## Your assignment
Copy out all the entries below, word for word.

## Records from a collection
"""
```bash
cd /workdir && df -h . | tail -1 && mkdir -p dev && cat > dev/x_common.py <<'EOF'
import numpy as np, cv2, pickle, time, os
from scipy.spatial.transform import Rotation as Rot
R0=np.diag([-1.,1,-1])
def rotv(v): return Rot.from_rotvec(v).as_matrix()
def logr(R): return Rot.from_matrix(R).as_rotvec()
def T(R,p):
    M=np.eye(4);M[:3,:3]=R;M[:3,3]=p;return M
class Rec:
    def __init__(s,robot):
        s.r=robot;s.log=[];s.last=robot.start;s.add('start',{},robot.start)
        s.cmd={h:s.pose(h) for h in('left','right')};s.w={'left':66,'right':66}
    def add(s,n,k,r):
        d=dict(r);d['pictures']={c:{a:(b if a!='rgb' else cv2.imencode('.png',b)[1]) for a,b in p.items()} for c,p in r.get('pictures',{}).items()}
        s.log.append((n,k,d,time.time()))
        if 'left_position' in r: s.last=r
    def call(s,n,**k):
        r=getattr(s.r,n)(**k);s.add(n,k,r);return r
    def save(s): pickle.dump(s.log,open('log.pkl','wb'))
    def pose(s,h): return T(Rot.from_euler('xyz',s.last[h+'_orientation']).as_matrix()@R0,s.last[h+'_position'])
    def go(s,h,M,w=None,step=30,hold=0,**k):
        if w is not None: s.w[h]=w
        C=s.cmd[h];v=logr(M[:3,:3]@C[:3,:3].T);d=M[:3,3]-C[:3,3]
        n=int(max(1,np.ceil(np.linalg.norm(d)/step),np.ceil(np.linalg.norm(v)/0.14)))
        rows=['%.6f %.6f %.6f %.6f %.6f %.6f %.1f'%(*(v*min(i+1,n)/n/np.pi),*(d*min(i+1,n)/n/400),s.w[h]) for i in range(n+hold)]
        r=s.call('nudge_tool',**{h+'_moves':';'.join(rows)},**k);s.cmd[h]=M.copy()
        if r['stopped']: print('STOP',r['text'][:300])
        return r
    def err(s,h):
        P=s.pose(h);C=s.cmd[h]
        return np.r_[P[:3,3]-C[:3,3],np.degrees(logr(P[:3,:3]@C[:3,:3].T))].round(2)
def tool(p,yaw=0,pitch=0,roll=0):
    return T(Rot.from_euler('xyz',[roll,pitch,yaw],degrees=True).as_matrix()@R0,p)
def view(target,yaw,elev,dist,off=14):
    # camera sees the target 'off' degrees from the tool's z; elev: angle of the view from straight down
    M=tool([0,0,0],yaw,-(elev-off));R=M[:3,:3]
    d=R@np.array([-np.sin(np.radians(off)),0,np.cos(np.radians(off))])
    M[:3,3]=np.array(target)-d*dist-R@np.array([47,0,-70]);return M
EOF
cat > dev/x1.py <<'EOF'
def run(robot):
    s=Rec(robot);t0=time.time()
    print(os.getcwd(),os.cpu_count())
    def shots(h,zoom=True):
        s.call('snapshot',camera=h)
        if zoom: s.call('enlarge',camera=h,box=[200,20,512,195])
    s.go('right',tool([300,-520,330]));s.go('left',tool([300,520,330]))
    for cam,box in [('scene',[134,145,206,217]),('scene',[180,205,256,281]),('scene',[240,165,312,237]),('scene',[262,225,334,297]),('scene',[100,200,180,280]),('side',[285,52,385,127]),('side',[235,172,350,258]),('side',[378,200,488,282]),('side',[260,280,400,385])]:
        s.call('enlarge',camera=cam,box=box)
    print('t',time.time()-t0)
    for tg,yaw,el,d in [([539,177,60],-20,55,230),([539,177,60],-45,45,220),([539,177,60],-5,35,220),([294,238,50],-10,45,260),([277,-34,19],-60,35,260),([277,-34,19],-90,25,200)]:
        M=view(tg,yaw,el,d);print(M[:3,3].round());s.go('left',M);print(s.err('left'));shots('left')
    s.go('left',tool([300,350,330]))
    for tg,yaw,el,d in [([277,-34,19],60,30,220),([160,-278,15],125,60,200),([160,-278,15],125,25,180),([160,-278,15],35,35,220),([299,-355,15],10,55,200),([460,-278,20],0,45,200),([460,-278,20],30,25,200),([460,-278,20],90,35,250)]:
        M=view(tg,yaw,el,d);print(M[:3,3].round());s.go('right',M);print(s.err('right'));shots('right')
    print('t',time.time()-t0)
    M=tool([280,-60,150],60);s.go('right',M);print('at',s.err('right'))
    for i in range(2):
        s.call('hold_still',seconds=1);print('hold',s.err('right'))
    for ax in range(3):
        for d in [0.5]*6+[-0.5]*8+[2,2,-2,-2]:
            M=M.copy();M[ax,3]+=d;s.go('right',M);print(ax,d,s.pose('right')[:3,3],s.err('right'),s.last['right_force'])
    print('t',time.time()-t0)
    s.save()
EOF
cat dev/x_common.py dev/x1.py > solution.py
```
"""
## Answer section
```bash
cd /workdir && df -h . | tail -1 && mkdir -p dev && cat > dev/x_common.py <<'EOF'
import numpy as np, cv2, pickle, time, os
from scipy.spatial.transform import Rotation as Rot
R0=np.diag([-1.,1,-1])
def rotv(v): return Rot.from_rotvec(v).as_matrix()
def logr(R): return Rot.from_matrix(R).as_rotvec()
def T(R,p):
    M=np.eye(4);M[:3,:3]=R;M[:3,3]=p;return M
class Rec:
    def __init__(s,robot):
        s.r=robot;s.log=[];s.last=robot.start;s.add('start',{},robot.start)
        s.cmd={h:s.pose(h) for h in('left','right')};s.w={'left':66,'right':66}
    def add(s,n,k,r):
        d=dict(r);d['pictures']={c:{a:(b if a!='rgb' else cv2.imencode('.png',b)[1]) for a,b in p.items()} for c,p in r.get('pictures',{}).items()}
        s.log.append((n,k,d,time.time()))
        if 'left_position' in r: s.last=r
    def call(s,n,**k):
        r=getattr(s.r,n)(**k);s.add(n,k,r);return r
    def save(s): pickle.dump(s.log,open('log.pkl','wb'))
    def pose(s,h): return T(Rot.from_euler('xyz',s.last[h+'_orientation']).as_matrix()@R0,s.last[h+'_position'])
    def go(s,h,M,w=None,step=30,hold=0,**k):
        if w is not None: s.w[h]=w
        C=s.cmd[h];v=logr(M[:3,:3]@C[:3,:3].T);d=M[:3,3]-C[:3,3]
        n=int(max(1,np.ceil(np.linalg.norm(d)/step),np.ceil(np.linalg.norm(v)/0.14)))
        rows=['%.6f %.6f %.6f %.6f %.6f %.6f %.1f'%(*(v*min(i+1,n)/n/np.pi),*(d*min(i+1,n)/n/400),s.w[h]) for i in range(n+hold)]
        r=s.call('nudge_tool',**{h+'_moves':';'.join(rows)},**k);s.cmd[h]=M.copy()
        if r['stopped']: print('STOP',r['text'][:300])
        return r
    def err(s,h):
        P=s.pose(h);C=s.cmd[h]
        return np.r_[P[:3,3]-C[:3,3],np.degrees(logr(P[:3,:3]@C[:3,:3].T))].round(2)
def tool(p,yaw=0,pitch=0,roll=0):
    return T(Rot.from_euler('xyz',[roll,pitch,yaw],degrees=True).as_matrix()@R0,p)
def view(target,yaw,elev,dist,off=14):
    # camera sees the target 'off' degrees from the tool's z; elev: angle of the view from straight down
    M=tool([0,0,0],yaw,-(elev-off));R=M[:3,:3]
    d=R@np.array([-np.sin(np.radians(off)),0,np.cos(np.radians(off))])
    M[:3,3]=np.array(target)-d*dist-R@np.array([47,0,-70]);return M
EOF
cat > dev/x1.py <<'EOF'
def run(robot):
    s=Rec(robot);t0=time.time()
    print(os.getcwd(),os.cpu_count())
    def shots(h,zoom=True):
        s.call('snapshot',camera=h)
        if zoom: s.call('enlarge',camera=h,box=[200,20,512,195])
    s.go('right',tool([300,-520,330]));s.go('left',tool([300,520,330]))
    for cam,box in [('scene',[134,145,206,217]),('scene',[180,205,256,281]),('scene',[240,165,312,237]),('scene',[262,225,334,297]),('scene',[100,200,180,280]),('side',[285,52,385,127]),('side',[235,172,350,258]),('side',[378,200,488,282]),('side',[260,280,400,385])]:
        s.call('enlarge',camera=cam,box=box)
    print('t',time.time()-t0)
    for tg,yaw,el,d in [([539,177,60],-20,55,230),([539,177,60],-45,45,220),([539,177,60],-5,35,220),([294,238,50],-10,45,260),([277,-34,19],-60,35,260),([277,-34,19],-90,25,200)]:
        M=view(tg,yaw,el,d);print(M[:3,3].round());s.go('left',M);print(s.err('left'));shots('left')
    s.go('left',tool([300,350,330]))
    for tg,yaw,el,d in [([277,-34,19],60,30,220),([160,-278,15],125,60,200),([160,-278,15],125,25,180),([160,-278,15],35,35,220),([299,-355,15],10,55,200),([460,-278,20],0,45,200),([460,-278,20],30,25,200),([460,-278,20],90,35,250)]:
        M=view(tg,yaw,el,d);print(M[:3,3].round());s.go('right',M);print(s.err('right'));shots('right')
    print('t',time.time()-t0)
    M=tool([280,-60,150],60);s.go('right',M);print('at',s.err('right'))
    for i in range(2):
        s.call('hold_still',seconds=1);print('hold',s.err('right'))
    for ax in range(3):
        for d in [0.5]*6+[-0.5]*8+[2,2,-2,-2]:
            M=M.copy();M[ax,3]+=d;s.go('right',M);print(ax,d,s.pose('right')[:3,3],s.err('right'),s.last['right_force'])
    print('t',time.time()-t0)
    s.save()
EOF
cat dev/x_common.py dev/x1.py > solution.py
```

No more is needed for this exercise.